Provided is an estimating system including: at least one memory configured to store computer program code; and at least one processor configured to access said at least one memory and operate according to said computer program code, said computer program code including: via point acquisition code configured to cause the at least one processor to acquire a position of a via point, wherein the route is a path followed by a mobile object when the mobile object moves toward a destination; staying time period code configured to cause the at least one processor to estimate, based on the position of the via point, a staying time period; and arrival time code configured to cause the at least one processor to estimate, by including the staying time period, an arrival time of the mobile object at the destination.

Claims (54)

1. A system for accurate guidance of a route for a mobile object, the system comprising:

at least one memory configured to store computer program code; and

at least one processor configured to access said at least one memory and operate according to said computer program code, said computer program code including:

via point acquisition code configured to cause the at least one processor to acquire a position of a via point, wherein the via point is a location of a planned interim stay on a route to a destination, wherein the route is a path followed by a mobile object when the mobile object moves toward the destination;

learning code configured to cause the at least one processor to train and adjust a machine learning model based on training data including feature information and staying times for each of a plurality of staying places, each of the plurality of staying places corresponding to a past destination in a history of position data of at least one user terminal, the position data indicating a relationship between a position of the at least one user terminal and a time, the position data having been accumulated from the at least one user terminal for storage in a database, the machine learning model being thereby trained, based on the position data, to describe a relationship between feature information of an input staying place and a staying time of the input staying place;

staying time period code configured to cause the at least one processor to estimate a staying time period for the via point, wherein the staying time period represents an estimate of a time that the mobile object will stay at the position of the via point, wherein the staying time period is estimated at least in part by inputting feature information on the via point to the machine learning model and acquiring the staying time outputted from the machine learning model; and

arrival time code configured to cause the at least one processor to estimate, in real time, an arrival time of the mobile object at the destination, wherein the mobile object is currently in motion and the real-time estimate of the arrival time is based at least in part on the staying time period,

wherein the route is adjusted based at least in part on the estimate of the arrival time, and information including the adjusted route is transmitted to a device associated with the mobile object to be displayed on a display of the device, and

wherein the staying time period for the via point is estimated a plurality of times prior to completion of the route, at least a first estimate of the staying time period being based on the history of position data before receipt of an additional position data point from the at least one user terminal, at least a second estimate of the staying time period being based on the history of position data after receipt of the additional position data point from the at least one user terminal.

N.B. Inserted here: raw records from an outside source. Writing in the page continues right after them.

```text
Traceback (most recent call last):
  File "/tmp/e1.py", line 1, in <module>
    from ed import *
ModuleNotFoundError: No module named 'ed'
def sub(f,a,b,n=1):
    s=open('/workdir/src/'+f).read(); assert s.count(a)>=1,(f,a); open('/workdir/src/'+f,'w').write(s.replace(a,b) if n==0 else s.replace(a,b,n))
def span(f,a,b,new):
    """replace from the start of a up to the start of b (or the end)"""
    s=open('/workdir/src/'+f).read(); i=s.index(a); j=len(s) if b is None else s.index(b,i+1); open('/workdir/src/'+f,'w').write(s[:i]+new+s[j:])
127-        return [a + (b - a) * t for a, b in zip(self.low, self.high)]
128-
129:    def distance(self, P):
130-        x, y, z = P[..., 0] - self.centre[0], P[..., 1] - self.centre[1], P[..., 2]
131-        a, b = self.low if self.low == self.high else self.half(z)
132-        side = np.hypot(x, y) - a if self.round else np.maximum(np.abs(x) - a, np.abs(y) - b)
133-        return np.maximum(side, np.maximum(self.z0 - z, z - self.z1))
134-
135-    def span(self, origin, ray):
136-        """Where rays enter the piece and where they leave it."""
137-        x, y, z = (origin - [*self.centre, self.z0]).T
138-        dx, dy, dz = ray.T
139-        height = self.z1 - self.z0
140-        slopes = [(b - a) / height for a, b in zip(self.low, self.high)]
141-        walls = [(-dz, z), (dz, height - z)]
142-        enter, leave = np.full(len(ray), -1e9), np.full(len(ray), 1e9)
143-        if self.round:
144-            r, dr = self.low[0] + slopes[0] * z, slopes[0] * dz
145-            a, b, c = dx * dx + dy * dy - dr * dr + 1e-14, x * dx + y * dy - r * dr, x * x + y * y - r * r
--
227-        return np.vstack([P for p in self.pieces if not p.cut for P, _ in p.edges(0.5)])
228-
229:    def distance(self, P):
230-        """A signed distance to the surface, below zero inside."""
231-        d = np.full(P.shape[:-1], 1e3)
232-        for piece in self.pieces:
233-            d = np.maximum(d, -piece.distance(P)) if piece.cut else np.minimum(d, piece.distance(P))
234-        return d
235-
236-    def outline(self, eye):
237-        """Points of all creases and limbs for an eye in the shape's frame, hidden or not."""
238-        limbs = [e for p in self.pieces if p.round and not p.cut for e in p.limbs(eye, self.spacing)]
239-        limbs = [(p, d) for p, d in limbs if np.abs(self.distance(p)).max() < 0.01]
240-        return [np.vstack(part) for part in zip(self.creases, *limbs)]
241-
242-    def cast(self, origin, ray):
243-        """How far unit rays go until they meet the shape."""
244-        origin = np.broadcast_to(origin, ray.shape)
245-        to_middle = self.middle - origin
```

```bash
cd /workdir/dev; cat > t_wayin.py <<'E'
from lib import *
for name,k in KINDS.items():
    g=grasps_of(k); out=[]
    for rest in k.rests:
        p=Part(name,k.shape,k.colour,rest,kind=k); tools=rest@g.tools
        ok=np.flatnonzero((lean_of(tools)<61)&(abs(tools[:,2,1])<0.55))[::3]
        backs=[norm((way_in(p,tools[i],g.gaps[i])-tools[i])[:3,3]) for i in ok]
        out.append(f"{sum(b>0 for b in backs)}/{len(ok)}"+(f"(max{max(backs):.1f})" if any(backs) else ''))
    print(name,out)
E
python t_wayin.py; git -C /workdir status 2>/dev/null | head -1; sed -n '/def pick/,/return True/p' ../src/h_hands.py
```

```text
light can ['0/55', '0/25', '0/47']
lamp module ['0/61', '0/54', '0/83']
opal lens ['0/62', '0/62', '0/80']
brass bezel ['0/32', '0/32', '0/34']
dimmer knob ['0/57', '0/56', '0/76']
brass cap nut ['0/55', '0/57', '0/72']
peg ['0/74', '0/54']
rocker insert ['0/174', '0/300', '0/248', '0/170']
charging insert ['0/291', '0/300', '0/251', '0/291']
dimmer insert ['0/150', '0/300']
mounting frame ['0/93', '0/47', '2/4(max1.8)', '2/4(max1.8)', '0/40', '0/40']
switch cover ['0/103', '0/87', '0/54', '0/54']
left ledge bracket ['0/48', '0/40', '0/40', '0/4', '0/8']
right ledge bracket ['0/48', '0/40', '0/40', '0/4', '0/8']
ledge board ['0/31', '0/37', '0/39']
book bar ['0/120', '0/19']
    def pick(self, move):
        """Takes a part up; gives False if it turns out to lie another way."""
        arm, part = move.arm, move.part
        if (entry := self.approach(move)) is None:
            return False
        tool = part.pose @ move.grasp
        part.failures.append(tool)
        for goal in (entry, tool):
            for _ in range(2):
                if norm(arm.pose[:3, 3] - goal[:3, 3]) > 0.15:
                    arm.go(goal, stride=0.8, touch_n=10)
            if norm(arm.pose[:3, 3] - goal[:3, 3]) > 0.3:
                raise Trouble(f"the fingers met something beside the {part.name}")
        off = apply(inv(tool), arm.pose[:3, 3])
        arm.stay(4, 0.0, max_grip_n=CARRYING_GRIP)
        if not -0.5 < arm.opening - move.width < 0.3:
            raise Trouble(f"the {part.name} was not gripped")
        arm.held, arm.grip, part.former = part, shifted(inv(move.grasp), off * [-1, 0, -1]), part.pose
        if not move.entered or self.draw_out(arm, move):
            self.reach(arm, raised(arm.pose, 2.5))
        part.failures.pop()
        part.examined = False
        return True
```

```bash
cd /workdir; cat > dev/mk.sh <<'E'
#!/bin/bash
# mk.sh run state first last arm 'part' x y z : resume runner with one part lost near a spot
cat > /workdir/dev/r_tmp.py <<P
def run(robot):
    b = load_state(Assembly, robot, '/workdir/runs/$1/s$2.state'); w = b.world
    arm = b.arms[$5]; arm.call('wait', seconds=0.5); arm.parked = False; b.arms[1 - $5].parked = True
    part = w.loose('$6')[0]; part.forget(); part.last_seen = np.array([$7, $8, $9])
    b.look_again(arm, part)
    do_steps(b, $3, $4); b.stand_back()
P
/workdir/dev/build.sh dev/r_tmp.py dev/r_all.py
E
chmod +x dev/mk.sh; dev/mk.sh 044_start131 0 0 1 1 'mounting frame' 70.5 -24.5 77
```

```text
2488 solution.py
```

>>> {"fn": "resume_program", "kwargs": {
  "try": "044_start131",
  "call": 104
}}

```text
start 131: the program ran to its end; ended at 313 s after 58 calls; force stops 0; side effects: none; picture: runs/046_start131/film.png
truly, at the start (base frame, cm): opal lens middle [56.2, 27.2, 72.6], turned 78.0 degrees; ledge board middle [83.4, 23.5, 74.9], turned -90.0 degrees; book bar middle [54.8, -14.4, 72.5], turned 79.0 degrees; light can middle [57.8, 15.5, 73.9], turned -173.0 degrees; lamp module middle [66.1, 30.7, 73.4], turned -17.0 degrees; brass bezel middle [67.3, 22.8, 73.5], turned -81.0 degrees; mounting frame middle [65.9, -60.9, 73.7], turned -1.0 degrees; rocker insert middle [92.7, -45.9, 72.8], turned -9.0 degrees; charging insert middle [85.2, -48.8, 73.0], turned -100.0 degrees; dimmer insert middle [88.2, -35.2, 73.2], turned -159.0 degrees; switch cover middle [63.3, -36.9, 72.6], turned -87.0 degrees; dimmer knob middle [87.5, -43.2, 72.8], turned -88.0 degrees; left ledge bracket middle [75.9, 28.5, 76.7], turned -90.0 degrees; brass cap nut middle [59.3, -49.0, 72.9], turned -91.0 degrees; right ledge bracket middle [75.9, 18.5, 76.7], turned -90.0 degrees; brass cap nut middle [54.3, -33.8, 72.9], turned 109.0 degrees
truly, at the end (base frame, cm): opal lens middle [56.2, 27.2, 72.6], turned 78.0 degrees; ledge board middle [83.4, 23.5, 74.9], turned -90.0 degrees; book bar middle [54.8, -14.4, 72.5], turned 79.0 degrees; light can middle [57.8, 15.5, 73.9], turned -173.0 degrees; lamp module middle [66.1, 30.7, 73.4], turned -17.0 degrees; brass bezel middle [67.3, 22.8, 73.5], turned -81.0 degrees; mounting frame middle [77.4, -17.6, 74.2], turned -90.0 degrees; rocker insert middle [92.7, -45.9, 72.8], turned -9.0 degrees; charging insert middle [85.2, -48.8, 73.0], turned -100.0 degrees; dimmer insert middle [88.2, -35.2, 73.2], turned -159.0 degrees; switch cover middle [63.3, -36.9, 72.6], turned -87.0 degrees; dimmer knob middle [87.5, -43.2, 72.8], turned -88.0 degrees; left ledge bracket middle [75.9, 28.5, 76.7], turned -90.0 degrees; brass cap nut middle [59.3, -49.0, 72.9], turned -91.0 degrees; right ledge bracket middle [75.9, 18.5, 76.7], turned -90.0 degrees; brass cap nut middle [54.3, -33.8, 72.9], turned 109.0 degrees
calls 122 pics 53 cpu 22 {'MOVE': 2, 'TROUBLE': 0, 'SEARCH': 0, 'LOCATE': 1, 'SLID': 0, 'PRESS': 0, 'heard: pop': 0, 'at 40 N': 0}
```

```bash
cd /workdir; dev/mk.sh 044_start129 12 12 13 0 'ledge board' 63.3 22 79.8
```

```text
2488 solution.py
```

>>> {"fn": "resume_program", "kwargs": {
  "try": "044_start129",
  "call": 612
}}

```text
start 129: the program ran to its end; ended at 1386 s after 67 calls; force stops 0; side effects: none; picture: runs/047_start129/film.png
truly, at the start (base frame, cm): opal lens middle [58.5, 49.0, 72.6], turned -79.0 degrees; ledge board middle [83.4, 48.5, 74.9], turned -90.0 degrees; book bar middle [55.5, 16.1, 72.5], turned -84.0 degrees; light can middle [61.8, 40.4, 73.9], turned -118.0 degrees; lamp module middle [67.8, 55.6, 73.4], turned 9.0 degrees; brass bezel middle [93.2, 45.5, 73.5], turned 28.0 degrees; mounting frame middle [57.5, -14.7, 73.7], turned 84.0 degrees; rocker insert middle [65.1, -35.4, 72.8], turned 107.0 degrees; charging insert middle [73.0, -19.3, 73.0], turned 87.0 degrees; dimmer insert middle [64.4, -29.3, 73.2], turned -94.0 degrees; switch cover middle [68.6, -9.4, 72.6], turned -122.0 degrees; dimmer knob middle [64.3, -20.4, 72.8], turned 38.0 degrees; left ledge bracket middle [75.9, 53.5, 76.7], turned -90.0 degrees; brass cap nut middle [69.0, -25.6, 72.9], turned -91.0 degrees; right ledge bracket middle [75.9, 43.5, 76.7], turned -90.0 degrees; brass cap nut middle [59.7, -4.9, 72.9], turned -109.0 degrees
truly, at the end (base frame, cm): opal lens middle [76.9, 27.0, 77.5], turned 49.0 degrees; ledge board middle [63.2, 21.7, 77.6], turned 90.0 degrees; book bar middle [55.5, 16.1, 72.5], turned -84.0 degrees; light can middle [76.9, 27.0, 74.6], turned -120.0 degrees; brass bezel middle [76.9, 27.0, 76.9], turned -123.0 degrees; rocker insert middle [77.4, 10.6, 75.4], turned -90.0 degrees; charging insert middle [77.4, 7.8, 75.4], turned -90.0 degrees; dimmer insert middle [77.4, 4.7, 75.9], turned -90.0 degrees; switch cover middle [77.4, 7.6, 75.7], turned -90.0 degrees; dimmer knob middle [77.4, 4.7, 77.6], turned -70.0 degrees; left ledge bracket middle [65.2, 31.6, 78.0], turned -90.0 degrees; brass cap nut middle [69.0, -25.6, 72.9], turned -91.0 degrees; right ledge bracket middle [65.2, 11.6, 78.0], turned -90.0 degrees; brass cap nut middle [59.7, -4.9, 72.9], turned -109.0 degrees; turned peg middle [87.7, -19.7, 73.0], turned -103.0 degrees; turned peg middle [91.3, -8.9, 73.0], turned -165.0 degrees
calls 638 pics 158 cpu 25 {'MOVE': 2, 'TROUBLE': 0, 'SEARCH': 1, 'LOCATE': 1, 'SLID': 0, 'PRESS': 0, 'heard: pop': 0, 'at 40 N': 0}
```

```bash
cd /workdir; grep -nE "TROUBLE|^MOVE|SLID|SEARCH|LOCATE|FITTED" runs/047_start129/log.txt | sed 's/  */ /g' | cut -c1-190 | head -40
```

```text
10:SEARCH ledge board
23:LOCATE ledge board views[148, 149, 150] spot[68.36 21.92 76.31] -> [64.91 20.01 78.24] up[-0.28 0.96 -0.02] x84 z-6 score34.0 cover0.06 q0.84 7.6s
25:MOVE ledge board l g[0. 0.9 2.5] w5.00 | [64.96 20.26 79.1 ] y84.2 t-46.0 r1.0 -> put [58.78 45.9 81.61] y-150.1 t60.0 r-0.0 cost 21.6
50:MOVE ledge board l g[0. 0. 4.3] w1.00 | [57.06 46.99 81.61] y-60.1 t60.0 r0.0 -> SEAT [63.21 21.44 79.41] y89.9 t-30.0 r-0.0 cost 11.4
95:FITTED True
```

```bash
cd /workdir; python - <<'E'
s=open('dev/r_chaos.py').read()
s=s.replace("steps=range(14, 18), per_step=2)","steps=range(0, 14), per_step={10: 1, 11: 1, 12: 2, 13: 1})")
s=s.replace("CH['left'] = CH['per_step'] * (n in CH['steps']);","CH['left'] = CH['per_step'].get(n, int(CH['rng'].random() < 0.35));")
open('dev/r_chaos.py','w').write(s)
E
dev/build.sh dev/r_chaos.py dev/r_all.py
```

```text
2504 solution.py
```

2. The system according to claim 1 , wherein the computer program code further includes:

current position acquisition code configured to cause the at least one processor to acquire a current position of the mobile object;

destination acquisition code configured to cause the at least one processor to acquire a position of the destination; and

movement time period code configured to cause the at least one processor to:

estimate a movement time period based on the current position of the mobile object and on the position of the destination, and

estimate the arrival time based on the movement time period and the staying time period.

3. The system according to claim 1 , wherein

the training data is derived by calculating, based on the position data in the history of position data, a plurality of staying time periods, wherein respective ones of the plurality of staying time periods correspond to respective ones of the plurality of staying places.

4. The system according to claim 3 , wherein the computer program code further includes calculation code configured to cause the at least one processor to:

cluster the position data into a plurality of clusters, wherein each cluster corresponds to respective portions of the position data; and

calculate, for each cluster of the plurality of clusters and based on the respective portions of the position data, the plurality of staying time periods.

5. The system according to claim 3 , wherein the computer program code further includes calculation code configured to cause the at least one processor to:

identify a first staying place of the plurality of staying places by determining, based on the position data, whether the at least one user terminal has been within a certain range of the first staying place, wherein the certain range is associated with a movement speed less than a predetermined threshold; and

calculate, for the first staying place, a first staying time period of the first staying place based on the position data.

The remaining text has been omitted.